The latter group includes switchgrass (Panicum virginatum), a North American native tolerant of summer heat; reed canary grass (Phalaris arundinacea), an up to 2-m-high creeping C3 species from temperate Eurasia and North America; the giant reed (Arundo donax), a common Eurasian rhizomatous plant that can grow up to 8-9 m; and miscanthus (Miscanthus giganteus), originally an Asian C4 species whose
rapid growth can reach 3-4 m (4F CROPS 2011; Singh 2013). In experimental plots and in small field settings these grasses yield mostly between 10 and 20 t/ha, and dry matter yields of up to 50 t/ha have been reported for reeds, but high yields could not be maintained in large-scale plantings without adequate fertilization and necessary irrigation.
The potential of cellulosic ethanol has been chronically overestimated: completion dates of large commercial plants have been slipping for years, production costs remain uncompetitive, and the conversion of hemicellulose, which makes up 25%-36% of grass tissues (Lee et al. 2007), remains a challenge. Not surprisingly, even as the first large-scale US cellulosic ethanol plant began operating in 2014, the overall appraisal of the fuel's prospects was titled "Cellulosic ethanol fights for life" (Peplow 2014). And no future technical improvements can change the fundamentals. Even when very high yields (15 t/ha of dry matter) and an average conversion of 330 L of ethanol/t of grass are assumed (Schmer et al. 2008), the power density of cellulosic ethanol would be about 0.4 W/m2, no higher than that of Brazilian ethanol made from sugar cane, while the NREL's design of a thermochemical pathway by indirect gasification and mixed alcohol synthesis assumes a yield of 8.2 GJ/t of dry feedstock (Dutta et al. 2011), and that would translate to just 0.26 W/m2 for production based on harvesting 10 t of grain corn stover.

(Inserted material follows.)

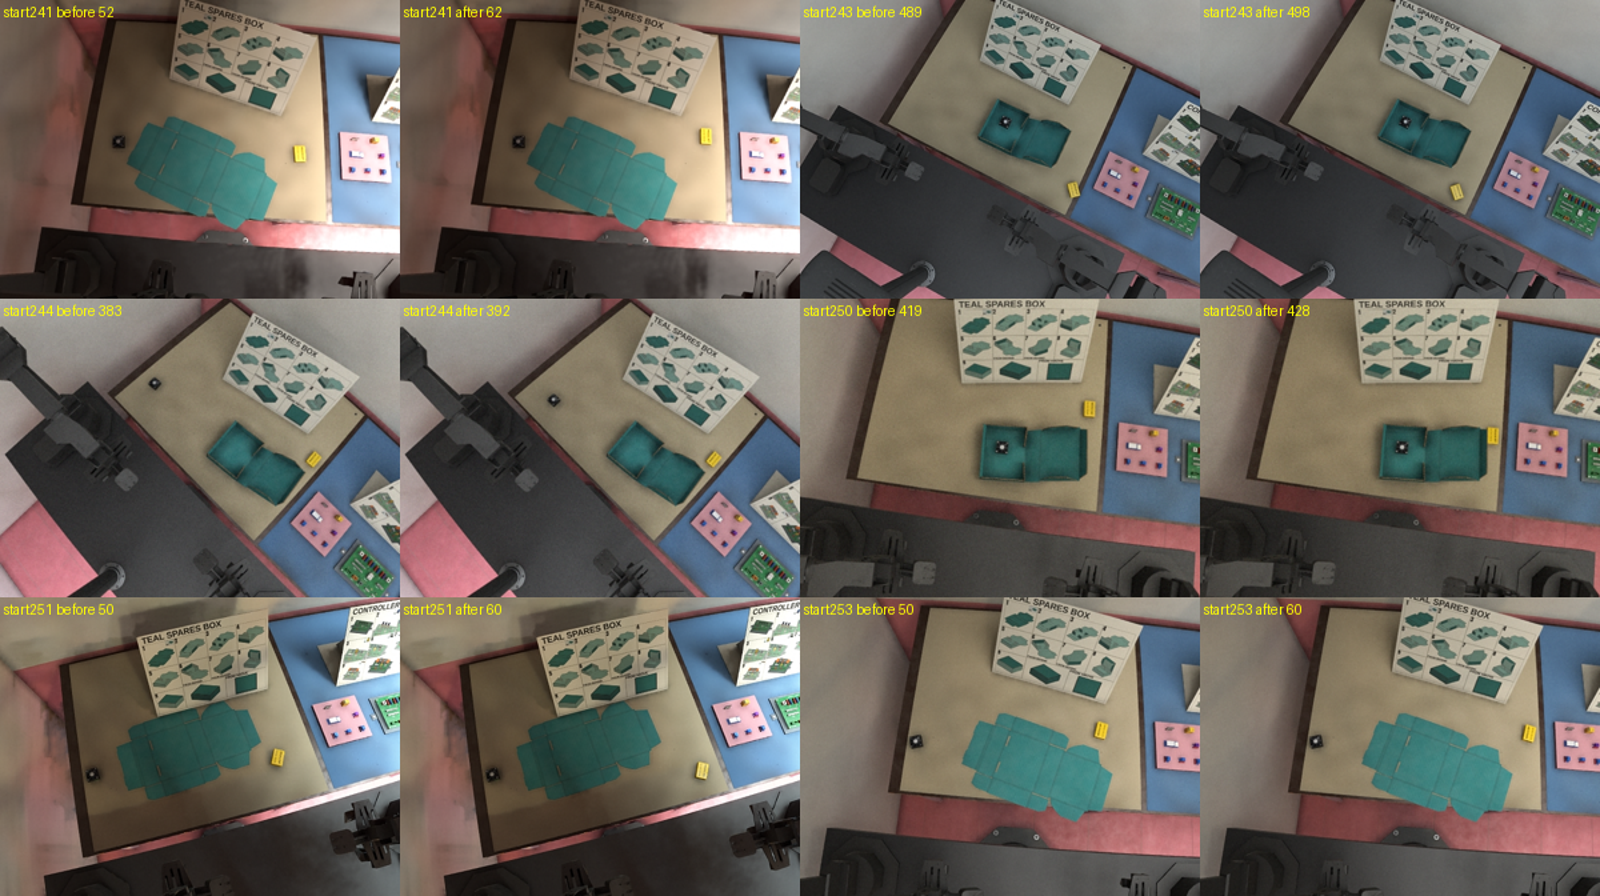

Finally, the power density of biogas generation, an energy conversion technique that has been pioneered in rural areas of China and India to turn organic waste into a low-energy-density gas for household use. The conversion is now used on a large commercial scale to produce gas for subsequent electricity generation. Among the affluent countries, Germany has by far the most extensive national biogas program: in 2011 it had 7,000 biogas plants with an installed capacity of about 2.7 GWe, and their feedstock was about equally divided between energy crops and livestock excrements (FNR 2012). Because of its very high water content, cattle and pig slurry generates only a small share of biogas, with most of it coming from the fermentation of phytomass. German data show an equivalent of about 100 m3 CH4/t of fresh corn silage (FNR 2012), and with 50 t/ha this would produce 5,000 m3 of methane, or 0.6 W/m2, and after conversion to electricity (producing about 18.5 MWh) the final power density would be slightly above 0.2 W/m2.